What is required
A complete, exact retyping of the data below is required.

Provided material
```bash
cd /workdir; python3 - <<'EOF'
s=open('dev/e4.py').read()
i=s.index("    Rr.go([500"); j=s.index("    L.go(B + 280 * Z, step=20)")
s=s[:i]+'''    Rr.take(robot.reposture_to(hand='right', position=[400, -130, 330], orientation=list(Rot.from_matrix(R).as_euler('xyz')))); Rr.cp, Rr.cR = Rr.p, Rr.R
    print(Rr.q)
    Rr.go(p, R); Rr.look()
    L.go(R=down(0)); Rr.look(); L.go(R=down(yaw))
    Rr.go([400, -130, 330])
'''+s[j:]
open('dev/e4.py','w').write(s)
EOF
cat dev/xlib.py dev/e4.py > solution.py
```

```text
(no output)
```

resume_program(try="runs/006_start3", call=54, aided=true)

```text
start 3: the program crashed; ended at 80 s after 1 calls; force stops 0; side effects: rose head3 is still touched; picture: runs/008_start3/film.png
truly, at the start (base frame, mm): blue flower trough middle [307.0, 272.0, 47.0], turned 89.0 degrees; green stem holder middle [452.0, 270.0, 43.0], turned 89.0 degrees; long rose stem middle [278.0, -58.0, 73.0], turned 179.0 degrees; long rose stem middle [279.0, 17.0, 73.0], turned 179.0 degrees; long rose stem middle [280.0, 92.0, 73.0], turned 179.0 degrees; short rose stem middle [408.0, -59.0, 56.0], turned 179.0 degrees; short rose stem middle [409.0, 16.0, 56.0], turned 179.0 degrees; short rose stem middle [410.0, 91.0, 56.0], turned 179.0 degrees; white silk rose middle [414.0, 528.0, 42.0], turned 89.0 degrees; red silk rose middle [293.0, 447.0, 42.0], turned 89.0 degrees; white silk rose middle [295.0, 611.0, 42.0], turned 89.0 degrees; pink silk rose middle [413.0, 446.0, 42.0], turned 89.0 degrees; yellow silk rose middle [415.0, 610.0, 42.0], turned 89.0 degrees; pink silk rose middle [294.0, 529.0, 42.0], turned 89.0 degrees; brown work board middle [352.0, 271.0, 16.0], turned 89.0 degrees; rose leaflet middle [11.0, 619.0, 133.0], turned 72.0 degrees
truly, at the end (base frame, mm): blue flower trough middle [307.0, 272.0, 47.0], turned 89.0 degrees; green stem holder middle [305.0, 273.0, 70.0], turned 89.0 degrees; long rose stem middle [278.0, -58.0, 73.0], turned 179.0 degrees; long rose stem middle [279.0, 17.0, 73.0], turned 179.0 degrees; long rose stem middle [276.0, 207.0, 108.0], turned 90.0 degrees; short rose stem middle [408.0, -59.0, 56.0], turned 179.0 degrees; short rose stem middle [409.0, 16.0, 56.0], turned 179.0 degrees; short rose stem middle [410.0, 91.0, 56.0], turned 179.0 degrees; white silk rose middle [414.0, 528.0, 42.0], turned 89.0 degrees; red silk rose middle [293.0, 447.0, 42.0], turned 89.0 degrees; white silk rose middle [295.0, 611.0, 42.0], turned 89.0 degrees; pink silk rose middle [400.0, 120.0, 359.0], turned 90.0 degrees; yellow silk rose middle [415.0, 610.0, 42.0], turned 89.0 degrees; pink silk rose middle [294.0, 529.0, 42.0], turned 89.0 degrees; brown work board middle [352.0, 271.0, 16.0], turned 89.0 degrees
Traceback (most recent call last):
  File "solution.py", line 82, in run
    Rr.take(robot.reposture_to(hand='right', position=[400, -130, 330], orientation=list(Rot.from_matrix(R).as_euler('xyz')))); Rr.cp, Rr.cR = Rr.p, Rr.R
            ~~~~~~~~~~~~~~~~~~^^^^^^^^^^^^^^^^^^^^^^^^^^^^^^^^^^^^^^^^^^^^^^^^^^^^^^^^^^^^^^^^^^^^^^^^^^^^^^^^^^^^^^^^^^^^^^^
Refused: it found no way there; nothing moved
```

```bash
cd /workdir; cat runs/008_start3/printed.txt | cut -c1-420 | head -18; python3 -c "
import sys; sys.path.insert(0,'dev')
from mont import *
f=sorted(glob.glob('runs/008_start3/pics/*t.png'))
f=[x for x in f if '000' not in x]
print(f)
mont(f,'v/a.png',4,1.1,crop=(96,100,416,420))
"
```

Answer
```bash
cd /workdir; python3 - <<'EOF'
s=open('dev/e4.py').read()
i=s.index("    Rr.go([500"); j=s.index("    L.go(B + 280 * Z, step=20)")
s=s[:i]+'''    Rr.take(robot.reposture_to(hand='right', position=[400, -130, 330], orientation=list(Rot.from_matrix(R).as_euler('xyz')))); Rr.cp, Rr.cR = Rr.p, Rr.R
    print(Rr.q)
    Rr.go(p, R); Rr.look()
    L.go(R=down(0)); Rr.look(); L.go(R=down(yaw))
    Rr.go([400, -130, 330])
'''+s[j:]
open('dev/e4.py','w').write(s)
EOF
cat dev/xlib.py dev/e4.py > solution.py
```

```text
(no output)
```

resume_program(try="runs/006_start3", call=54, aided=true)

```text
start 3: the program crashed; ended at 80 s after 1 calls; force stops 0; side effects: rose head3 is still touched; picture: runs/008_start3/film.png
truly, at the start (base frame, mm): blue flower trough middle [307.0, 272.0, 47.0], turned 89.0 degrees; green stem holder middle [452.0, 270.0, 43.0], turned 89.0 degrees; long rose stem middle [278.0, -58.0, 73.0], turned 179.0 degrees; long rose stem middle [279.0, 17.0, 73.0], turned 179.0 degrees; long rose stem middle [280.0, 92.0, 73.0], turned 179.0 degrees; short rose stem middle [408.0, -59.0, 56.0], turned 179.0 degrees; short rose stem middle [409.0, 16.0, 56.0], turned 179.0 degrees; short rose stem middle [410.0, 91.0, 56.0], turned 179.0 degrees; white silk rose middle [414.0, 528.0, 42.0], turned 89.0 degrees; red silk rose middle [293.0, 447.0, 42.0], turned 89.0 degrees; white silk rose middle [295.0, 611.0, 42.0], turned 89.0 degrees; pink silk rose middle [413.0, 446.0, 42.0], turned 89.0 degrees; yellow silk rose middle [415.0, 610.0, 42.0], turned 89.0 degrees; pink silk rose middle [294.0, 529.0, 42.0], turned 89.0 degrees; brown work board middle [352.0, 271.0, 16.0], turned 89.0 degrees; rose leaflet middle [11.0, 619.0, 133.0], turned 72.0 degrees
truly, at the end (base frame, mm): blue flower trough middle [307.0, 272.0, 47.0], turned 89.0 degrees; green stem holder middle [305.0, 273.0, 70.0], turned 89.0 degrees; long rose stem middle [278.0, -58.0, 73.0], turned 179.0 degrees; long rose stem middle [279.0, 17.0, 73.0], turned 179.0 degrees; long rose stem middle [276.0, 207.0, 108.0], turned 90.0 degrees; short rose stem middle [408.0, -59.0, 56.0], turned 179.0 degrees; short rose stem middle [409.0, 16.0, 56.0], turned 179.0 degrees; short rose stem middle [410.0, 91.0, 56.0], turned 179.0 degrees; white silk rose middle [414.0, 528.0, 42.0], turned 89.0 degrees; red silk rose middle [293.0, 447.0, 42.0], turned 89.0 degrees; white silk rose middle [295.0, 611.0, 42.0], turned 89.0 degrees; pink silk rose middle [400.0, 120.0, 359.0], turned 90.0 degrees; yellow silk rose middle [415.0, 610.0, 42.0], turned 89.0 degrees; pink silk rose middle [294.0, 529.0, 42.0], turned 89.0 degrees; brown work board middle [352.0, 271.0, 16.0], turned 89.0 degrees
Traceback (most recent call last):
  File "solution.py", line 82, in run
    Rr.take(robot.reposture_to(hand='right', position=[400, -130, 330], orientation=list(Rot.from_matrix(R).as_euler('xyz')))); Rr.cp, Rr.cR = Rr.p, Rr.R
            ~~~~~~~~~~~~~~~~~~^^^^^^^^^^^^^^^^^^^^^^^^^^^^^^^^^^^^^^^^^^^^^^^^^^^^^^^^^^^^^^^^^^^^^^^^^^^^^^^^^^^^^^^^^^^^^^^
Refused: it found no way there; nothing moved
```

```bash
cd /workdir; cat runs/008_start3/printed.txt | cut -c1-420 | head -18; python3 -c "
import sys; sys.path.insert(0,'dev')
from mont import *
f=sorted(glob.glob('runs/008_start3/pics/*t.png'))
f=[x for x in f if '000' not in x]
print(f)
mont(f,'v/a.png',4,1.1,crop=(96,100,416,420))
"
```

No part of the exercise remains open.